Elinor venait précisément de se féliciter, au milieu de sa perplexité, de ce que, quelque difficile qu’il fût de s’exprimer convenablement par lettre, cela valait mieux, du moins, que de le renseigner verbalement, lorsque son visiteur entra, pour l’obliger à cet effort, le plus considérable de tous. L’étonnement et la confusion de la jeune fille furent très vifs en le voyant apparaître aussi soudainement. Elle ne l’avait pas vu depuis que ses fiançailles étaient devenues publiques, et, partant, depuis qu’il savait qu’elle en eût connaissance, ce qui, joint à la conscience du tour qu’avaient pris ses réflexions, et de ce qu’elle avait à lui dire, lui causa, pendant quelques minutes, beaucoup d’inquiétude. Il se sentit fort affligé, lui aussi, et ils s’assirent tous les deux dans un état d’embarras fort prometteur. Il fut incapable de se rappeler s’il s’était excusé auprès d’elle de son intrusion, à l’instant où il était entré dans la pièce ; mais, résolu à être à couvert, il fit ses excuses en due forme aussitôt qu’il put dire un mot, après avoir pris une chaise.

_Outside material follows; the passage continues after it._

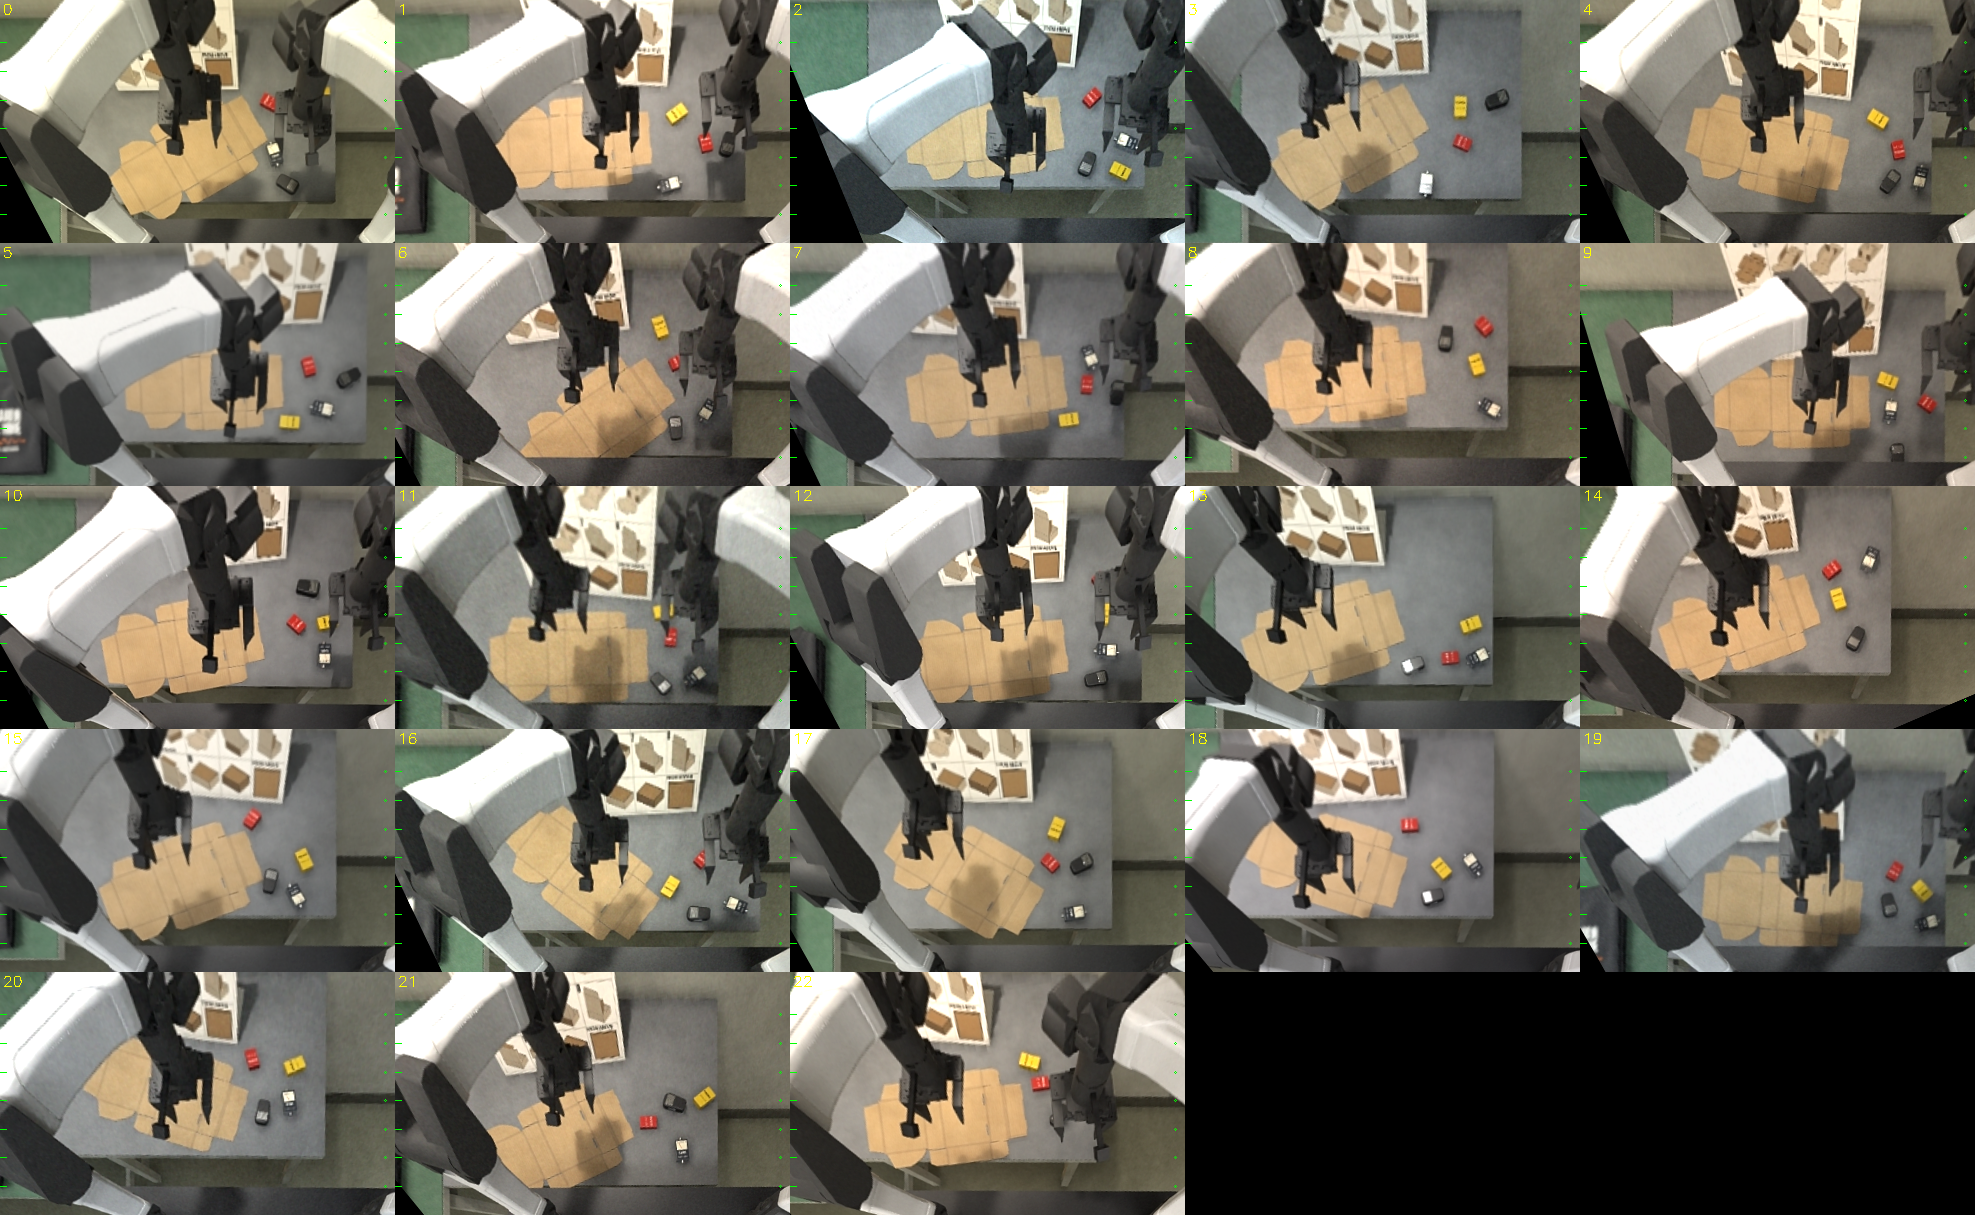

— Mrs. Jennings m’a dit, fit-il, que vous désiriez me parler, – c’est du moins ce que j’ai cru comprendre, – sinon, je n’aurais certes pas fait une telle irruption, chez vous ! Quoique, par ailleurs, j’eusse vivement regretté de quitter Londres sans vous voir, vous et votre sœur ; d’autant plus qu’il s’écoulera fort probablement quelque temps… il est peu vraisemblable que j’aie prochainement le plaisir de vous revoir. Je pars demain pour Oxford.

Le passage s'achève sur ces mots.